Il grande disegno

27 Dic , 2011 - Blog,Letture

Dio, la fisica e perché non dobbiamo chiedere il permesso per esistere:

Quante volte vi siete svegliati alle tre del mattino chiedendovi: “Ma perché c’è qualcosa anziché il nulla?”. No? Solo io? Va bene, allora forse vi siete chiesti perché l’universo sia così perfettamente calibrato per permetterci di stare qui a bere caffè e scrollare sui social.

A queste domandine da niente hanno provato a rispondere Stephen Hawking e Leonard Mlodinow nel loro libro Il grande disegno. E no, spoiler: non serve un’entità divina per spiegare il tutto. Bastano un po’ di fisica quantistica e una spruzzata di universi paralleli.

Di cosa parla? (Il riassunto, senza mal di testa)

Il libro non è un romanzo, quindi niente colpi di scena sulla vera identità dell’assassino (anche se la gravità fa un ottimo lavoro come sospettato principale). Si tratta di un viaggio fulmineo attraverso la storia della scienza.

Gli autori ci prendono per mano per dimostrarci che l’universo non ha avuto bisogno di una “scintilla divina” per essere creato. Grazie alle leggi della fisica, in particolare alla gravità e alle bizzarrie della meccanica quantistica, l’universo può crearsi (e si è creato) letteralmente da solo, dal nulla. Come se non bastasse, Hawking e Mlodinow ci spiegano che non esiste un solo universo, ma una quantità smisurata di fette di realtà diverse (il Multiverso), e noi siamo semplicemente capitati in quella con le condizioni giuste per far nascere la vita. Fortunati, no?

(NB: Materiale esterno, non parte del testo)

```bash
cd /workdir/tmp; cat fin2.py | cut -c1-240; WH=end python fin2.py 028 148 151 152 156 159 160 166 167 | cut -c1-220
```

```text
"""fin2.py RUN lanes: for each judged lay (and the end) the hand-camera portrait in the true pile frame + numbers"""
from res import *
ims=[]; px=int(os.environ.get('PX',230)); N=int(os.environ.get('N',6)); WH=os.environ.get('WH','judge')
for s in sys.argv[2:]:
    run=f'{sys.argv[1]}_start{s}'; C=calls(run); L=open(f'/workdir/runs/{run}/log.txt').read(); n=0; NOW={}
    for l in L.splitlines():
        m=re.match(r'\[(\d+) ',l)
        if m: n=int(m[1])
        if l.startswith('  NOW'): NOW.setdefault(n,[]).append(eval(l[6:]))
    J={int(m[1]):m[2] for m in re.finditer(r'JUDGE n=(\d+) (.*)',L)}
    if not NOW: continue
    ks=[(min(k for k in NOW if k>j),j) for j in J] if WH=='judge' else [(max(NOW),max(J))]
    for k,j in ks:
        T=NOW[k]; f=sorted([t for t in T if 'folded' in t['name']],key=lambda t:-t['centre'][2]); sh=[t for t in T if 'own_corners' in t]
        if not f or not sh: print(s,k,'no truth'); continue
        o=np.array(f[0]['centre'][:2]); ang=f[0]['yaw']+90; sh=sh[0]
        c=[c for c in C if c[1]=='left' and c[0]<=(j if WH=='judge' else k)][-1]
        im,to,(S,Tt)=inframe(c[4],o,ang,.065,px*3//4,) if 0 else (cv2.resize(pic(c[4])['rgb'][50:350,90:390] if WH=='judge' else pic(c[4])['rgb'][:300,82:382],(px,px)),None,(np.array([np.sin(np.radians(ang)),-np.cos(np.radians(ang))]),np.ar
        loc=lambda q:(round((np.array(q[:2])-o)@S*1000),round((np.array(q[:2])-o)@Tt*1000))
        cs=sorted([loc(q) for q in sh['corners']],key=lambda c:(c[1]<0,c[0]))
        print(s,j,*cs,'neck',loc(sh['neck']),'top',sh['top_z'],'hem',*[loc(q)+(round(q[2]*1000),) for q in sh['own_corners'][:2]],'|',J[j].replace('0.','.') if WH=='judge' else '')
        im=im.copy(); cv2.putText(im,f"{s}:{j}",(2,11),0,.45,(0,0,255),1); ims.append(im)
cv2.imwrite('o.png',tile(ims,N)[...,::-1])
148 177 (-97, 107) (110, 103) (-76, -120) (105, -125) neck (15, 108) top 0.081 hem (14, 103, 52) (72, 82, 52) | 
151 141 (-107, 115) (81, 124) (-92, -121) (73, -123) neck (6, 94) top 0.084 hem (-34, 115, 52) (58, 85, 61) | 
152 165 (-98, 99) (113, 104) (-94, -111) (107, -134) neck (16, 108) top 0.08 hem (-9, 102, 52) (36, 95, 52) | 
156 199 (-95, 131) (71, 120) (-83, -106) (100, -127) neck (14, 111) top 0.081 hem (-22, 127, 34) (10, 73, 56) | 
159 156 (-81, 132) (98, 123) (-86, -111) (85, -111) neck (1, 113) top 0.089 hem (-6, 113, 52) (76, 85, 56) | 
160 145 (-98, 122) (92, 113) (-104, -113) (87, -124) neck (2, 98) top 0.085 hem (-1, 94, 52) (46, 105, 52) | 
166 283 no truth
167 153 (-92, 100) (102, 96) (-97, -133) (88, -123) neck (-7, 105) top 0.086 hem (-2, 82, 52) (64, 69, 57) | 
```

Perché dovreste assolutamente leggerlo

Se l’idea di leggere un libro di fisica vi fa venire l’orticaria e i flashback del liceo, respirate profondamente. Ecco perché Il grande disegno merita un posto sul vostro comodino:

  • La super-potenza della chiarezza: Hawking e Mlodinow hanno il raro dono di spiegare concetti che farebbero fumare il cervello a chiunque (tipo il comportamento delle particelle che fanno più cose contemporaneamente) usando metafore comprensibili anche a mia zia.
  • Zero formule, tanto divertimento: Non troverete equazioni chilometriche. Il tono è pop, accessibile e ritmato. Si legge che è un piacere.
  • Grafica e illustrazioni al top: Il libro è pieno di disegni, schemi e immagini colorate che non solo spezzano il testo, ma aiutano visivamente a capire concetti che altrimenti richiederebbero un viaggio lisergico per essere assimilati.
  • Un’iniezione di umiltà (e meraviglia): Ti lascia addosso quella sensazione vertiginosa di far parte di qualcosa di immensamente grande e misterioso. Perfetto per ridimensionare i drammi quotidiani tipo “il dramma del parcheggio” o “la batteria del telefono all’1%”.

In conclusione…

Il grande disegno è il libro perfetto se volete fare i filosofi intellettuali al prossimo aperitivo, ma anche se siete genuinamente curiosi di sapere come funziona la gigantesca macchina in cui fluttuiamo. Non vi cambierà la vita (le bollette vanno pagate comunque), ma vi cambierà sicuramente il modo di guardare il cielo stellato la sera.